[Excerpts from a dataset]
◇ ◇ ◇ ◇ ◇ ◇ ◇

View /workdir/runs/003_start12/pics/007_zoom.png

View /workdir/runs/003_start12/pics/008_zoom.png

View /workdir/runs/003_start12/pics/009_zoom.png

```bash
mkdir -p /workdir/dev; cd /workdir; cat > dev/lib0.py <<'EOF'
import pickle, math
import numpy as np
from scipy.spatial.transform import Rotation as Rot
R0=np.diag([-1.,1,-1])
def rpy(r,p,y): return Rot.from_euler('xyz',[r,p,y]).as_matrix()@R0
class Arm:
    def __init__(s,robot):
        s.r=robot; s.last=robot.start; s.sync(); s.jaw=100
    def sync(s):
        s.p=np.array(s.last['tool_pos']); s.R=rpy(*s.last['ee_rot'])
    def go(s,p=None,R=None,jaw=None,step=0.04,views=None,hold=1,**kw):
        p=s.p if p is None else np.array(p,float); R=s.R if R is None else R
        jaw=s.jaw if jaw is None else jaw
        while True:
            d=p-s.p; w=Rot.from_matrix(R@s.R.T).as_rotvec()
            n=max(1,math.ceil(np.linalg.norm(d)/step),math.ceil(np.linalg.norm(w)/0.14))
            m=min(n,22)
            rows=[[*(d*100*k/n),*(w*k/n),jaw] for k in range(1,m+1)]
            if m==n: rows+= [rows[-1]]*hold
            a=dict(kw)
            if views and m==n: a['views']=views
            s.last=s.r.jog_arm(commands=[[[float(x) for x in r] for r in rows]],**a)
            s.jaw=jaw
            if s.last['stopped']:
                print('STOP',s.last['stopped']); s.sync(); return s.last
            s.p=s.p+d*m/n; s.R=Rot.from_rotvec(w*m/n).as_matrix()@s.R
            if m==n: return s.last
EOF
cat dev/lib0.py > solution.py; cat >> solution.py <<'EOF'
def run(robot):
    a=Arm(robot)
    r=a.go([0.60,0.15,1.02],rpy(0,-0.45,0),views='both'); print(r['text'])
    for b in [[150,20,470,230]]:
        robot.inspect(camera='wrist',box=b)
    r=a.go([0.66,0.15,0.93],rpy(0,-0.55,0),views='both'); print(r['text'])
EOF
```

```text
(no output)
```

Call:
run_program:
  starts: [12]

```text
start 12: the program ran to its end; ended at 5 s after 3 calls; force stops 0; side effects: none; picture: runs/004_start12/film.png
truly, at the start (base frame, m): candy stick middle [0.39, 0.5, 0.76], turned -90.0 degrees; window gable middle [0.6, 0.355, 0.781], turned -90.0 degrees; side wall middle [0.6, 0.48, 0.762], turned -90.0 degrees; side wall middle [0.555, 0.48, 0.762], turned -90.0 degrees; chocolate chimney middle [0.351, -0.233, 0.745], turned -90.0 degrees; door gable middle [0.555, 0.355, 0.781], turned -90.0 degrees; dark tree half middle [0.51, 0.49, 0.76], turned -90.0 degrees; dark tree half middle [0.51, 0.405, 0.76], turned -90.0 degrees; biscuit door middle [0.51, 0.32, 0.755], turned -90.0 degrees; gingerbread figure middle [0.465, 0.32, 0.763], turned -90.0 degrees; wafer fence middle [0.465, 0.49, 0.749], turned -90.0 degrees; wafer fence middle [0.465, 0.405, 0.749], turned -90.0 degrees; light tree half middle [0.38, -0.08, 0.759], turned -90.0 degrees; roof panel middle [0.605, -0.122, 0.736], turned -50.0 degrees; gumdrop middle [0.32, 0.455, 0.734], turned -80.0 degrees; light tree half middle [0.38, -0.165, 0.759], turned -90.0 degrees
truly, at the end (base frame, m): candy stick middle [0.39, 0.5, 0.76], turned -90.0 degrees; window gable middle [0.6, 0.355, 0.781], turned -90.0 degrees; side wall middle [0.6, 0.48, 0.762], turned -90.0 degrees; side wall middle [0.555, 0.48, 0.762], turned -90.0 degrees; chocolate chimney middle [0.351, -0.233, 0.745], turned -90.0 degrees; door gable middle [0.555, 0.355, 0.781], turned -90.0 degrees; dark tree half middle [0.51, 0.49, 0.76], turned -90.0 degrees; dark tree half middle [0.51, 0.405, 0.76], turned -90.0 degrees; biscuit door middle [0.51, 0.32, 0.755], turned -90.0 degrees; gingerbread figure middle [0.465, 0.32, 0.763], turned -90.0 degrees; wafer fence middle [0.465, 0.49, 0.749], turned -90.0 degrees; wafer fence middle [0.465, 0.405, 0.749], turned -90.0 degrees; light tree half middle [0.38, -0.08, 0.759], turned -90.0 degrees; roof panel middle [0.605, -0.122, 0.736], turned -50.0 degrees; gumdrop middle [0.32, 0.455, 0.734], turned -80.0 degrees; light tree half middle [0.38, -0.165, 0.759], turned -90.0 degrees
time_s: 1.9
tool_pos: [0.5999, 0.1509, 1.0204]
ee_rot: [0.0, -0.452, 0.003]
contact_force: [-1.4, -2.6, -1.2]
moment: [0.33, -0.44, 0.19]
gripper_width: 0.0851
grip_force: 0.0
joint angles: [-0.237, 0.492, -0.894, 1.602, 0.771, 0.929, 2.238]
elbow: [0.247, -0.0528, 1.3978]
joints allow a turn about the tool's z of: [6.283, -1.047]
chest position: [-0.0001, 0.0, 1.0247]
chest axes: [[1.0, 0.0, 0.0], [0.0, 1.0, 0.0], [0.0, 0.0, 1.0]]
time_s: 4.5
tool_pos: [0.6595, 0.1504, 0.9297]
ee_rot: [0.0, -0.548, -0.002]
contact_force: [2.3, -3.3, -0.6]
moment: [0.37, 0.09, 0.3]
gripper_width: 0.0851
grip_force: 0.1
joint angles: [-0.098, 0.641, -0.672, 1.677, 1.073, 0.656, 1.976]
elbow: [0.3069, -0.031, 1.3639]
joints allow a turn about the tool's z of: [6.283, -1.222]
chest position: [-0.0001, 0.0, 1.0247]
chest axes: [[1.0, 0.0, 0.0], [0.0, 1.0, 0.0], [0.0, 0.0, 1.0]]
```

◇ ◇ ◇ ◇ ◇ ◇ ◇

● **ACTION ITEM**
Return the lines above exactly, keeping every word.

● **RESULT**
View /workdir/runs/003_start12/pics/007_zoom.png

View /workdir/runs/003_start12/pics/008_zoom.png

View /workdir/runs/003_start12/pics/009_zoom.png

```bash
mkdir -p /workdir/dev; cd /workdir; cat > dev/lib0.py <<'EOF'
import pickle, math
import numpy as np
from scipy.spatial.transform import Rotation as Rot
R0=np.diag([-1.,1,-1])
def rpy(r,p,y): return Rot.from_euler('xyz',[r,p,y]).as_matrix()@R0
class Arm:
    def __init__(s,robot):
        s.r=robot; s.last=robot.start; s.sync(); s.jaw=100
    def sync(s):
        s.p=np.array(s.last['tool_pos']); s.R=rpy(*s.last['ee_rot'])
    def go(s,p=None,R=None,jaw=None,step=0.04,views=None,hold=1,**kw):
        p=s.p if p is None else np.array(p,float); R=s.R if R is None else R
        jaw=s.jaw if jaw is None else jaw
        while True:
            d=p-s.p; w=Rot.from_matrix(R@s.R.T).as_rotvec()
            n=max(1,math.ceil(np.linalg.norm(d)/step),math.ceil(np.linalg.norm(w)/0.14))
            m=min(n,22)
            rows=[[*(d*100*k/n),*(w*k/n),jaw] for k in range(1,m+1)]
            if m==n: rows+= [rows[-1]]*hold
            a=dict(kw)
            if views and m==n: a['views']=views
            s.last=s.r.jog_arm(commands=[[[float(x) for x in r] for r in rows]],**a)
            s.jaw=jaw
            if s.last['stopped']:
                print('STOP',s.last['stopped']); s.sync(); return s.last
            s.p=s.p+d*m/n; s.R=Rot.from_rotvec(w*m/n).as_matrix()@s.R
            if m==n: return s.last
EOF
cat dev/lib0.py > solution.py; cat >> solution.py <<'EOF'
def run(robot):
    a=Arm(robot)
    r=a.go([0.60,0.15,1.02],rpy(0,-0.45,0),views='both'); print(r['text'])
    for b in [[150,20,470,230]]:
        robot.inspect(camera='wrist',box=b)
    r=a.go([0.66,0.15,0.93],rpy(0,-0.55,0),views='both'); print(r['text'])
EOF
```

```text
(no output)
```

Call:
run_program:
  starts: [12]

```text
start 12: the program ran to its end; ended at 5 s after 3 calls; force stops 0; side effects: none; picture: runs/004_start12/film.png
truly, at the start (base frame, m): candy stick middle [0.39, 0.5, 0.76], turned -90.0 degrees; window gable middle [0.6, 0.355, 0.781], turned -90.0 degrees; side wall middle [0.6, 0.48, 0.762], turned -90.0 degrees; side wall middle [0.555, 0.48, 0.762], turned -90.0 degrees; chocolate chimney middle [0.351, -0.233, 0.745], turned -90.0 degrees; door gable middle [0.555, 0.355, 0.781], turned -90.0 degrees; dark tree half middle [0.51, 0.49, 0.76], turned -90.0 degrees; dark tree half middle [0.51, 0.405, 0.76], turned -90.0 degrees; biscuit door middle [0.51, 0.32, 0.755], turned -90.0 degrees; gingerbread figure middle [0.465, 0.32, 0.763], turned -90.0 degrees; wafer fence middle [0.465, 0.49, 0.749], turned -90.0 degrees; wafer fence middle [0.465, 0.405, 0.749], turned -90.0 degrees; light tree half middle [0.38, -0.08, 0.759], turned -90.0 degrees; roof panel middle [0.605, -0.122, 0.736], turned -50.0 degrees; gumdrop middle [0.32, 0.455, 0.734], turned -80.0 degrees; light tree half middle [0.38, -0.165, 0.759], turned -90.0 degrees
truly, at the end (base frame, m): candy stick middle [0.39, 0.5, 0.76], turned -90.0 degrees; window gable middle [0.6, 0.355, 0.781], turned -90.0 degrees; side wall middle [0.6, 0.48, 0.762], turned -90.0 degrees; side wall middle [0.555, 0.48, 0.762], turned -90.0 degrees; chocolate chimney middle [0.351, -0.233, 0.745], turned -90.0 degrees; door gable middle [0.555, 0.355, 0.781], turned -90.0 degrees; dark tree half middle [0.51, 0.49, 0.76], turned -90.0 degrees; dark tree half middle [0.51, 0.405, 0.76], turned -90.0 degrees; biscuit door middle [0.51, 0.32, 0.755], turned -90.0 degrees; gingerbread figure middle [0.465, 0.32, 0.763], turned -90.0 degrees; wafer fence middle [0.465, 0.49, 0.749], turned -90.0 degrees; wafer fence middle [0.465, 0.405, 0.749], turned -90.0 degrees; light tree half middle [0.38, -0.08, 0.759], turned -90.0 degrees; roof panel middle [0.605, -0.122, 0.736], turned -50.0 degrees; gumdrop middle [0.32, 0.455, 0.734], turned -80.0 degrees; light tree half middle [0.38, -0.165, 0.759], turned -90.0 degrees
time_s: 1.9
tool_pos: [0.5999, 0.1509, 1.0204]
ee_rot: [0.0, -0.452, 0.003]
contact_force: [-1.4, -2.6, -1.2]
moment: [0.33, -0.44, 0.19]
gripper_width: 0.0851
grip_force: 0.0
joint angles: [-0.237, 0.492, -0.894, 1.602, 0.771, 0.929, 2.238]
elbow: [0.247, -0.0528, 1.3978]
joints allow a turn about the tool's z of: [6.283, -1.047]
chest position: [-0.0001, 0.0, 1.0247]
chest axes: [[1.0, 0.0, 0.0], [0.0, 1.0, 0.0], [0.0, 0.0, 1.0]]
time_s: 4.5
tool_pos: [0.6595, 0.1504, 0.9297]
ee_rot: [0.0, -0.548, -0.002]
contact_force: [2.3, -3.3, -0.6]
moment: [0.37, 0.09, 0.3]
gripper_width: 0.0851
grip_force: 0.1
joint angles: [-0.098, 0.641, -0.672, 1.677, 1.073, 0.656, 1.976]
elbow: [0.3069, -0.031, 1.3639]
joints allow a turn about the tool's z of: [6.283, -1.222]
chest position: [-0.0001, 0.0, 1.0247]
chest axes: [[1.0, 0.0, 0.0], [0.0, 1.0, 0.0], [0.0, 0.0, 1.0]]
```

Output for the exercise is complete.